Democratic Party Exposed
The drive to war, along with the recent NSA scandal, has also done incredible damage to Obama’s progressive credentials. Obama was elected on the promise to bring an end to US involvement in Iraq and the years of Bush’s warmongering. Instead he has been a war president with the murderous drones multiplying in Afghanistan and Pakistan, albeit largely replacing troops on the ground, and the maintenance of the prison in Guantanamo Bay. Notorious right-wing warmonger William Kristol has gone so far as to praise Obama as a “born again neo-con.”
It is not just Obama as an individual who lacks antiwar credentials, but the entire Democratic Party. The reality is that the Democrats led the country into almost all the wars it has fought in the past hundred years. They almost unanimously supported Bush’s war resolution on Afghanistan and most of them gave the green light for the invasion of Iraq. They are a party of big business committed to defending its interests here and overseas.
This is illustrated by the case of Representative Keith Ellison (D-MN). Ellison is the first Muslim elected to Congress, and won a tight primary race in 2006 as an anti-war insurgent challenging an establishment Democrat. Although Ellison’s election was entirely due to support from the anti-war movement, he has come out in favor of intervention in Syria, saying “I just don’t think the world can stand by and say that’s ok, that’s not our business, we don’t have to worry about it.”
This shows the role of “left-wing” and “progressive” politicians like Ellison, who help funnel movements like the antiwar movement into the dead end of the Democratic Party by providing the right-wing Party leadership a left-wing face. Again and again, the Democratic Party has co-opted and demobilized mass movements, diverting anger into safe channels that do not threaten the interests of the ruling class.
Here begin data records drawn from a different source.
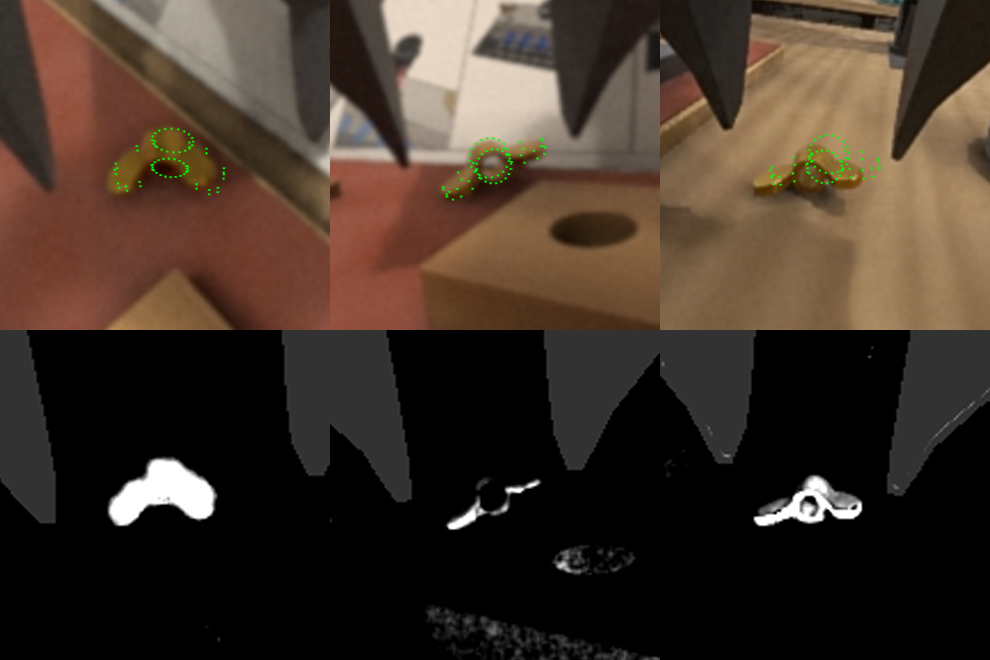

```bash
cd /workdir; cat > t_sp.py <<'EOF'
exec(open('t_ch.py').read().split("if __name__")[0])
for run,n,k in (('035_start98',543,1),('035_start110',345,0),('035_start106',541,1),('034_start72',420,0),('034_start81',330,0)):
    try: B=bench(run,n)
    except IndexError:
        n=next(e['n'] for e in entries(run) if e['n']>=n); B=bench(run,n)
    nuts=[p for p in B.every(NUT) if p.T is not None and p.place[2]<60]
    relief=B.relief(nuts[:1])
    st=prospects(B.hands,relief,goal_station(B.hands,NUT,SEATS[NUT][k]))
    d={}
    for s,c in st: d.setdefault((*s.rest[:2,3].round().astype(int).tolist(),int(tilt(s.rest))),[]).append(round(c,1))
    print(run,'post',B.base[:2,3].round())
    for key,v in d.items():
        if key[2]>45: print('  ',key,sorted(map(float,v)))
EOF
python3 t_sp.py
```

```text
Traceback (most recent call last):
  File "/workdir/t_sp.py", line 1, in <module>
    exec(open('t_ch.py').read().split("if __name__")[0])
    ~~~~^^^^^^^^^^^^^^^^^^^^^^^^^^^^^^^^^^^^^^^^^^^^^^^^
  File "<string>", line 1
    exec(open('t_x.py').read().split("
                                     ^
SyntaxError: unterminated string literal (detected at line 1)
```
With Obama, John Kerry and Nancy Pelosi beating the drums for war, it should be clear to all those who are against war that we can’t rely on the Democratic Party to represent us. Working people need to build an anti-war, anti-corporate political alternative to the two parties of imperialism, war, and big business. The three Socialist Alternative candidates in Boston, Minneapolis and Seattle are an example of what can be done. The buildup to an attack on Syria shows once again that it is time to build a left alternative on a national basis.
What we say:
- No to imperialist intervention by the US and its allies in Syria. Withdrawal of all foreign troops.
- For the building of united, non-sectarian defense committees in Syria to defend workers, the poor and others against sectarian attacks from all sides.
- National, democratic and equal religious rights for all ethnic groups.
- Free and democratic elections to a revolutionary constituent assembly.
- For a voluntary socialist confederation of the Middle East and North Africa.